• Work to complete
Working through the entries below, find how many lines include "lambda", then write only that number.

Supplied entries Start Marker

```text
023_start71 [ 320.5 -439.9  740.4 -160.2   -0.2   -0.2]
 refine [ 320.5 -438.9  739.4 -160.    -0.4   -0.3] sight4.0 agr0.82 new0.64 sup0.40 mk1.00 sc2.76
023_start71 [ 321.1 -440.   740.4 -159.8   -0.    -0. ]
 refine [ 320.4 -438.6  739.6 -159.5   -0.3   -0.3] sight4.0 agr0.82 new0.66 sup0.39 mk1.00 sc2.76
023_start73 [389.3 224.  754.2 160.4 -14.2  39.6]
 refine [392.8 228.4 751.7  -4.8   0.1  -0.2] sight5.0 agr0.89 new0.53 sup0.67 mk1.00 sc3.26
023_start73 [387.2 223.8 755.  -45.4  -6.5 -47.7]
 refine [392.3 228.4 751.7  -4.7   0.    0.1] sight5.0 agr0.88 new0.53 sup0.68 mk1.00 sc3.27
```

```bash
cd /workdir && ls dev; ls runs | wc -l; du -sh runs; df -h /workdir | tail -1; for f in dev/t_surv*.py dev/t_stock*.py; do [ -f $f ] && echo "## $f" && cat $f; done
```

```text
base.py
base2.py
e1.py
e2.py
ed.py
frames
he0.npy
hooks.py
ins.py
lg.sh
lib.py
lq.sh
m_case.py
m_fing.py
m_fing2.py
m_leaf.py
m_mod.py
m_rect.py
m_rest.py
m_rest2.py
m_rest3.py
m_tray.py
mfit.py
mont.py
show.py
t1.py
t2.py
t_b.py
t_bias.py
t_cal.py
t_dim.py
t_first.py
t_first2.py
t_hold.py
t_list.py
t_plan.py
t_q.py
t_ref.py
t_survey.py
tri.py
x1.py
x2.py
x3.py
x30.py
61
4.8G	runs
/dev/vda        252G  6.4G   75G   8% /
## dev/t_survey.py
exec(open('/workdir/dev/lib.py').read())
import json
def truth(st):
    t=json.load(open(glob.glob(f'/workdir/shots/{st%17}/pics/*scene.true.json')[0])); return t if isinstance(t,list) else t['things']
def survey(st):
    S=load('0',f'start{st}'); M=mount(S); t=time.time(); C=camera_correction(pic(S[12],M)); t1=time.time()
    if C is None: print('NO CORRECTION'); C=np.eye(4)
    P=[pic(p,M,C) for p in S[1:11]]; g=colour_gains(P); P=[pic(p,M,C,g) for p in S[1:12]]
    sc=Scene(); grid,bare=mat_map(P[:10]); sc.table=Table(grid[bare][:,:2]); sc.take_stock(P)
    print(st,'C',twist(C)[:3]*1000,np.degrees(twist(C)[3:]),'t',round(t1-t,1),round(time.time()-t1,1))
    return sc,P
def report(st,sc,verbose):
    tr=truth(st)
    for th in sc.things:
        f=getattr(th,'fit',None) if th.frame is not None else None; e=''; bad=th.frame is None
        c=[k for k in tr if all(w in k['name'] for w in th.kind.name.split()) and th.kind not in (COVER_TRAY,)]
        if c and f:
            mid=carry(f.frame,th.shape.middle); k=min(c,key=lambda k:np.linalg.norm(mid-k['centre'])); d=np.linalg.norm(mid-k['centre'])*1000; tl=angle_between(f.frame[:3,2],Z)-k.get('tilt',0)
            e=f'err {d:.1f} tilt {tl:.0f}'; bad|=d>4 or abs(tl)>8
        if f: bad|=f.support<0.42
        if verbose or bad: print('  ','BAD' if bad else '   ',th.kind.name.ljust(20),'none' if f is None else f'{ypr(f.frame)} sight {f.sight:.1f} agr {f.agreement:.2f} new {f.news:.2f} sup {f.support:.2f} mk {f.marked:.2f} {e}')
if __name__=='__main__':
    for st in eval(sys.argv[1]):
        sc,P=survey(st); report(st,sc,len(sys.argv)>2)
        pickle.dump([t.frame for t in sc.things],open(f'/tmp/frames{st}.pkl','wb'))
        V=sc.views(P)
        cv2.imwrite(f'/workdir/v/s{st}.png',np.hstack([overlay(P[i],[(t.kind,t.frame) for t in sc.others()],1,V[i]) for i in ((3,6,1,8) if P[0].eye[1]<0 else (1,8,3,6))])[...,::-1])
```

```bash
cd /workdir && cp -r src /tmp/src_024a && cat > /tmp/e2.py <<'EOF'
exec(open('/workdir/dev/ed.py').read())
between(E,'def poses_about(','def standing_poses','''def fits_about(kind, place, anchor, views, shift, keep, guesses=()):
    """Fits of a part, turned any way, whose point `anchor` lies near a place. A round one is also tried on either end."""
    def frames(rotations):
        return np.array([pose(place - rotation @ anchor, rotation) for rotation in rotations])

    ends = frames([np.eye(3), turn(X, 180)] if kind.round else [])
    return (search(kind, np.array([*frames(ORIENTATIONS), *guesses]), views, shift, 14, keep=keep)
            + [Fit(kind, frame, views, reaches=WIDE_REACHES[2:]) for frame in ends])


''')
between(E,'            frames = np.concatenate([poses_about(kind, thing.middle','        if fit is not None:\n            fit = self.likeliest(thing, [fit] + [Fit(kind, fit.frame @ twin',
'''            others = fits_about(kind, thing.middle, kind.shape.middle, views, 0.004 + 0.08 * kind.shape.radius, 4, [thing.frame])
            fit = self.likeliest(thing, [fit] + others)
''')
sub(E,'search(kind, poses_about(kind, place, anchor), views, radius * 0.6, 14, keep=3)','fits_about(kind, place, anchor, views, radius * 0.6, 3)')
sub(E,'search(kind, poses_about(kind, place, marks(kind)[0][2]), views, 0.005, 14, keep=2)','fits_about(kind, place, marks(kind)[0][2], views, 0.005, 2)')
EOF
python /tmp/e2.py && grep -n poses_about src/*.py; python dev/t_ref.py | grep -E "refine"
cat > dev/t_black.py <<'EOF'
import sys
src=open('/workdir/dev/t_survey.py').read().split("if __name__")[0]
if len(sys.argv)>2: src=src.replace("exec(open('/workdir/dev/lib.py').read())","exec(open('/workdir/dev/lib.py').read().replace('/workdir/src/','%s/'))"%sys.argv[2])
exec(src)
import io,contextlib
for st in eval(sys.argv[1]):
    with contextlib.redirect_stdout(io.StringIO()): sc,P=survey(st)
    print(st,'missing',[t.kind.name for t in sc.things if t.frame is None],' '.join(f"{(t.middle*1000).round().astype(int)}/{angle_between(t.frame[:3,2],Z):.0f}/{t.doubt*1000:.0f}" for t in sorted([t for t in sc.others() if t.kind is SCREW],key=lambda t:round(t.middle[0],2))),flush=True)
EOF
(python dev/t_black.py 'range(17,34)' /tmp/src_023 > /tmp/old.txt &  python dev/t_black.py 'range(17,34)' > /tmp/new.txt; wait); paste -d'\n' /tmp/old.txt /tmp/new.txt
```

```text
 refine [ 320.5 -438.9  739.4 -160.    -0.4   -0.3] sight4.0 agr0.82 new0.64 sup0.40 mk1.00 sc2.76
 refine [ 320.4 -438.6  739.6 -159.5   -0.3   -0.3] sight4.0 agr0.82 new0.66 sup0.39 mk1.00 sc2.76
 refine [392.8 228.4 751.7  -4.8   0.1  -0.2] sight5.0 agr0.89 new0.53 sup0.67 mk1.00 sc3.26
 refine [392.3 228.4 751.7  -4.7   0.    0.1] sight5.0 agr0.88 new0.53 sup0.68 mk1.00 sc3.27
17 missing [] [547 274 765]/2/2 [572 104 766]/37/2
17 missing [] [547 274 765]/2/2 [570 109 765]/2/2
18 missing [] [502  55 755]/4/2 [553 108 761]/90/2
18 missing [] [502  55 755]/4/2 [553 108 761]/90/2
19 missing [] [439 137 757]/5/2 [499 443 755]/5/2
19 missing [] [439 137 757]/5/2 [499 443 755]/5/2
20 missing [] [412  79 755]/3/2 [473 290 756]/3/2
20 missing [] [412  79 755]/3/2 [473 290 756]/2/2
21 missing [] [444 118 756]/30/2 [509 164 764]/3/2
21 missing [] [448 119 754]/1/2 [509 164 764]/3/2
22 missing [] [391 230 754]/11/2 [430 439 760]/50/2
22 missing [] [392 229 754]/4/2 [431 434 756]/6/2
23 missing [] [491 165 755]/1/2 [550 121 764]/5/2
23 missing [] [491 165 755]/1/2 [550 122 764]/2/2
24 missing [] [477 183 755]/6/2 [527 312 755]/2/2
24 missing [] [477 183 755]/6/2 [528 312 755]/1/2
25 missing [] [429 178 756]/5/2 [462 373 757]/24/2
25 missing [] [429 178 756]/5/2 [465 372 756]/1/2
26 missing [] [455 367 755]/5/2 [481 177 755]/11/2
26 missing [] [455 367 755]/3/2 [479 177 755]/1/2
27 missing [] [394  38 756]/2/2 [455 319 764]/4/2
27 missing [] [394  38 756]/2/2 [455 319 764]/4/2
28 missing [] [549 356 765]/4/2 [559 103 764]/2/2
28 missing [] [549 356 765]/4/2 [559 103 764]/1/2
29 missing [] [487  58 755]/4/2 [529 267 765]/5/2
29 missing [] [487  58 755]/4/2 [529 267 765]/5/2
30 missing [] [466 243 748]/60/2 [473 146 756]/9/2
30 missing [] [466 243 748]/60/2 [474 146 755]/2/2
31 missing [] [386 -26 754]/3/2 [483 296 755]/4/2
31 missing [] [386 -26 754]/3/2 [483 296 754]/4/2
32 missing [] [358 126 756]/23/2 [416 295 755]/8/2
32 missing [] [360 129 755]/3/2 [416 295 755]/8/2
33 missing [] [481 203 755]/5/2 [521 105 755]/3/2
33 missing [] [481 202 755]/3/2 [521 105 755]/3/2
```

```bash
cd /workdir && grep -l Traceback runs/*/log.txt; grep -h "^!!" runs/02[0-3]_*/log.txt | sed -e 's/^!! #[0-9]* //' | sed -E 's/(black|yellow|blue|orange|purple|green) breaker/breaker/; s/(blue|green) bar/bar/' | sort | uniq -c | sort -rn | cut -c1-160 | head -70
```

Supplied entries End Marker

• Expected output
2